Last year, Brett and 2 friends toured the country interviewing people who were fired up about their work.  As they describe their project:

“Pursue the Passion started as a group of three recent college grads who embarked on cross country roadtrips to interview passionate professionals about their career paths. We created this site because we felt that others could benefit from these interviews, and use them to determine a direction to take their careers.”

Brett summarized the wisdom from the 2006 tour interviews in a nifty e-book which you can find here.  There are pictures and quotes from a whole range of different professions, including:

“I believe that everyone meets a person who will have a large role in their life.  It could be a friend, your wife, but for me it was my teacher, Sherman Miller.

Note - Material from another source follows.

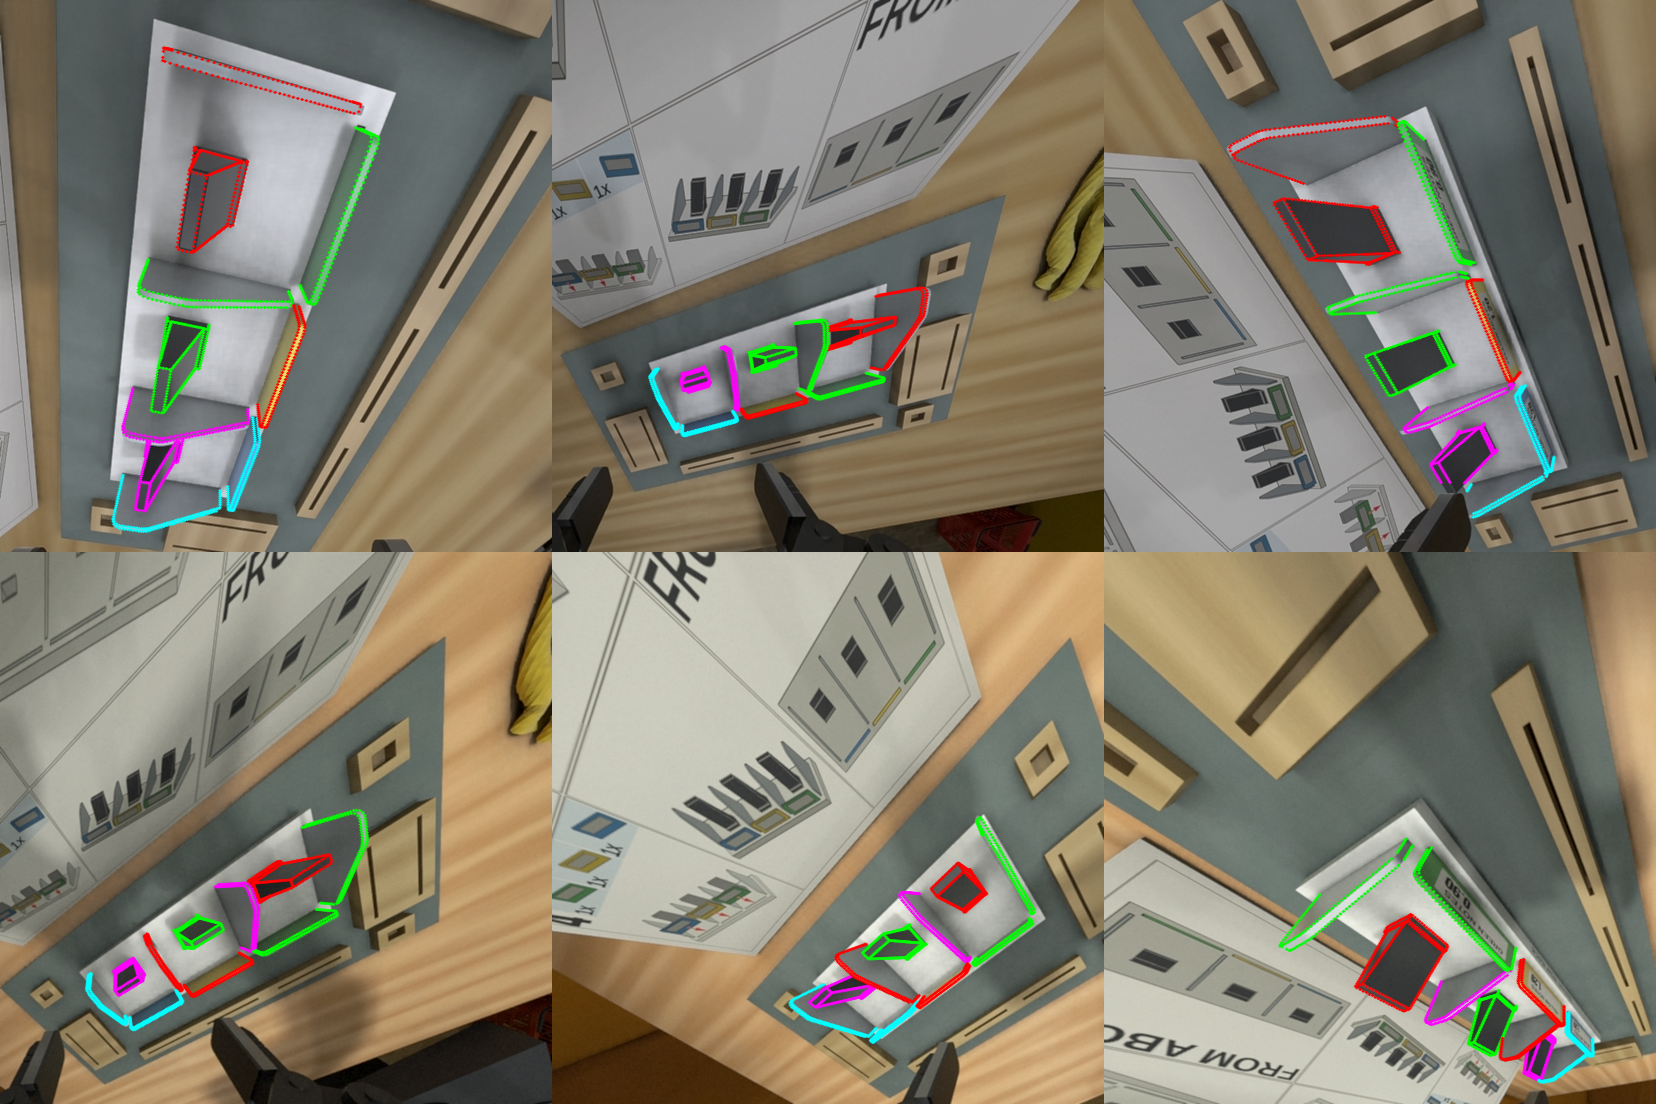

He taught me to believe in myself, and to believe that I could go from being a green little kid to what I wanted to be.”

-Ford Burkhart, Staff Editor, New York Times

“You are only young and good-looking for so long.”

-Samantha Harris, Playboy Playmate

If you want to participate in the 2007 tour, there are still slots available. Here is the criteria outlined by Brett:

  1. Individual LOVES what they do for a living.  If money weren’t an issue, they would still be doing what they’re doing for free.
  2. A candidate must be willing to allow us to post our writeup on our website www.pursuethepassion.com, and grant us permission to use the interview in our book “Timeless Advice for the Aspiring Individual.”  And if they aren’t camera shy, we’d like to video the interviews as well.
  3. That’s it!  I used to say that an individual must have an interesting story surrounding their pursuit of a passion, but I’ve found that every story is unique in and of itself, and everyone has a story.

Go to the 2007 tour schedule to see the cities where they are in need of more interviewees.  If you aren’t a candidate yourself, perhaps you know someone who is.  They also host a “Passion Hour” gathering in each city where they stop, so that would be a fun place to get to know the team, and give them encouragement to keep going.

I am honored to kick off the 2007 tour on July 2 with an interview in my backyard (or inside if it is too sweltering – very likely).  I can’t wait to see the huge RV pull up to my doorstep, perhaps sealing my title of “most hated member of the homeowner association.”  After Amanda Congdon’s visit to my backyard last year, I am beginning to think there is a little something special about my middle class, suburban, beige colored home … who needs the edge of San Francisco or the glitz of New York when you have the sexy appeal of Mesa, Arizona?  (and heretofore, I would have considered “sexy Mesa” to be an oxymoron!)

More power to you Brett, James and Noah … it makes me very proud to see such inspired, positive and risk-taking entrepreneurs crossing the country.

6 Responses to “Do you love your work enough to be interviewed on the "Pursue the Passion" tour?”

  1. QuestingElf says:

    That statement about requiring another individual to help make you a success is extremely powerful and realistic. I really wish it gets publicized a lot more in America because frequently we hear that you and only you are responsible for your success, and if you don’t make you, only you are to blame. Hogwash!

    When it comes to pursuing passion, coverage needs to be given to the subject of rejection. A lot of people won’t believe in you and what you’re doing, especially the so-called experts. Examples of people in high positions who discarded talent include the Billboard reviewers who said Madonna was a flash in the pan who’d never last, an MGM executive who said Fred Astaire couldn’t dance and could barely sing, and the various restaurant owners who told Harlan Sanders nobody would buy his KFC.

    Sometimes, you have to wonder, is it the people who propose new ideas and products who are at fault, or the evaluators? Then when you yourself become an evaluator, will you commit the same sins of premature rejection?

    I hope this series covers this, because it is especially engaging to see someone who persevered through the rejection and there is a taste of delight seeing all those judges who missed their chance at linking with success, if they’d only given someone a chance whether or not they were proven performers. Besides, track records are overrated.

  2. We’ll go with Don Cheadle…who, btw, I would absolutely love to interview on the tour!

  3. Nikole Gipps says:

    As a total side note, can I say that I love the little screen capture you did of the site header? I’m getting a little sniffle seeing some of our work (NHG Consulting, that is) on one of the blogs that I subscribe to! So does that make me a Don Cheadle or a George Clooney? 🙂

  4. Thanks for the comment Robert. I hope we can live up to your expectations.

  5. robert says:

    Oh dear! Oh dearie dear oh dear!

    This is good. It sounds sooo good. It is resonating in me. I want to be there. I want to participate. It reminds me of my ENGAGE programme.

    Oh boy I’d enjoy this. Please tape it, video it, podcast it, webcast it and sell it in bottles.

    I think you can tell I want it!

  6. It’s an honor to appear on this blog, and I am very glad to have escaped the cubicle to find something that I am passionate about.

    I encourage you to submit your story through our site because we would love to meet you on our tour.

    Thanks again Pamela, and I look forward to kicking off the tour with you as our first interview!